You just slammed through some of the thickest, meanest, bullet-solid gunfights in gaming history. When one of your birds went down, your squad went in and extracted trapped American soldiers out of a Middle East coffin, because that's what heroes do. And then the nuke goes off.
Call of Duty's never been shy about offing a few characters, but what happened next didn't play by any rules we knew. You didn't just die…you played through the excruciating final moments of Sergeant Paul Jackson's life. Only since Jackson barely existed as a name, really, it felt more like you, the player, who woke up in the rubble of your crashed helicopter. The world around you looked blurry — you were obviously concussed, not doing well, barely able to move. Your buddies dead all around you. You could chose to slowly, painfully crawl forward until you saw the mushroom cloud in the distance…then control of your body gently slipped away, everything went white, and then everything went dark.
In a medium that frequently trivializes personal mortality, Modern Warfare made you live it. Dying in a video game never felt like this before. Or since.
Who: John Marston
Game: Red Dead Redemption
Cause of Death: Low-down dirty snakes
You’d have to argue that maybe John Marston — former outlaw and gunman, husband and father, frontier philosopher, and small-time farmer — deserved a little better than what he got. Corrupt government agent Edgar Ross kidnapped his family and forced him to hunt down members of his former gang, and while he resented the motivation, Marston did it. Part of him even believed he deserved these labors. He’d walked away from that evil life, but he’d never paid penance for his role in it…until now.

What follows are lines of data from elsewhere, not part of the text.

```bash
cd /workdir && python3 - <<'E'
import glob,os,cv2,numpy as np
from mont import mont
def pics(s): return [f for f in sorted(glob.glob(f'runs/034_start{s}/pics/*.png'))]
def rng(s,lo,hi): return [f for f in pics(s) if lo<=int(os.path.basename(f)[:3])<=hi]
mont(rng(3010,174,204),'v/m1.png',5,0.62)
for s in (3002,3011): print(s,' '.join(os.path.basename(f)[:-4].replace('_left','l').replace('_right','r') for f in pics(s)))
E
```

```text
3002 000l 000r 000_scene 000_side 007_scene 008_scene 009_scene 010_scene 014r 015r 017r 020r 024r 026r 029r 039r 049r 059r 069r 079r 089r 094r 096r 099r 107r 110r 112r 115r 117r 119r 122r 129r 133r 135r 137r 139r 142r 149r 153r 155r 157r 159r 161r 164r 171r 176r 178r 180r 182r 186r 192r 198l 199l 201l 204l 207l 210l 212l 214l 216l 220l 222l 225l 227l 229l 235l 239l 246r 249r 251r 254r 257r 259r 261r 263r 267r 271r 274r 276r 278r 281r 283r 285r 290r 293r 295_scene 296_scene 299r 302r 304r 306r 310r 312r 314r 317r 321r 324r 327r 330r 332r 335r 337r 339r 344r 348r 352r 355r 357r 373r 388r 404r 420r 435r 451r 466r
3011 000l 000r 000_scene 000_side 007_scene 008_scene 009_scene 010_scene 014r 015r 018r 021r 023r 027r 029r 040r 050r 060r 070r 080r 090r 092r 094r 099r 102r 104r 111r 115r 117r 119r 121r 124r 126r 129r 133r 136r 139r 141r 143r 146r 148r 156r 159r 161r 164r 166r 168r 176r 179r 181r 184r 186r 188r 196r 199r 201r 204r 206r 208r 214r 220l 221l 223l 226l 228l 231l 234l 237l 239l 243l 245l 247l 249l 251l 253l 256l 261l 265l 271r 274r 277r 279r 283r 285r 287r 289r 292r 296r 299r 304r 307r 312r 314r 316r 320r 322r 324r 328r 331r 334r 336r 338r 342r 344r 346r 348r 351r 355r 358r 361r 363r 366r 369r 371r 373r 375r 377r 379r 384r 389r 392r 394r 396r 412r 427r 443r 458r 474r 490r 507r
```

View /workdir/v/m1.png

And that just wasn’t good enough for Ross. Closing the cycle meant sending Marston, the last surviving member of Dutch van der Linde's gang, to his final reward. To that end, Ross led an all-out assault on the Marston farm. John held them off long enough for his wife and son to escape, promising them he'd stay out of trouble. Then he stepped out into the open, and a dozen U.S. Deputy Marshalls shot him down like a dog.
For a man who'd tried so long and so hard to take a better path, shown kindness to women and strangers, and provided such easy, knowing wit, it felt like a particularly bitter end. But nobody ever said the road to redemption would be easy.
Who: Andrew Ryan
Cause of Death: 9-iron, Ayn Rand
While others on this list sacrificed themselves for a higher purpose, Andrew Ryan adhered to a strict, pure-bred Objectivist philosophy…meaning his only “higher purpose” was himself. Under no circumstances would Ryan, the architect of the failed underwater utopia Rapture, ever allow anyone to impose their will over his. So when you show up, having killed your way through a few hundred heavily armed psychos, he’s less than impressed. You’re merely a pawn of his enemy. You’re nothing. He is resolute.

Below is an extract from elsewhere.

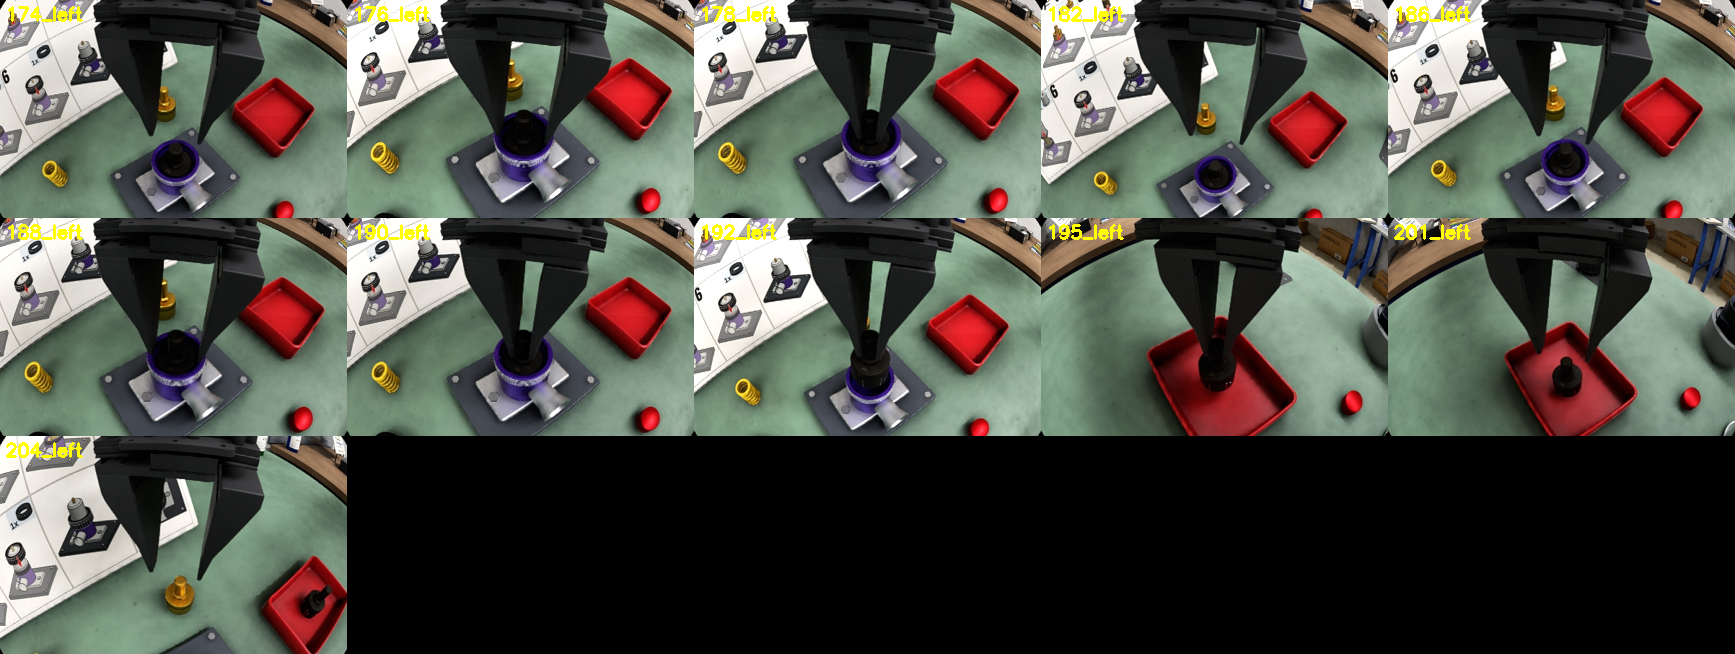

Rather than allow lead character Jack (who also happens to be Ryan’s illegitimate son) to kill him, Ryan decides his own fate. He hands Jack a golf club, uses the pre-programmed code phrase “Would you kindly” to override Jack’s mind, and then, in a terrifying act of will, orders Jack to beat him to death. Ryan dies gurgling the words that sum up every decision he's ever made: "A man chooses…a slave obeys."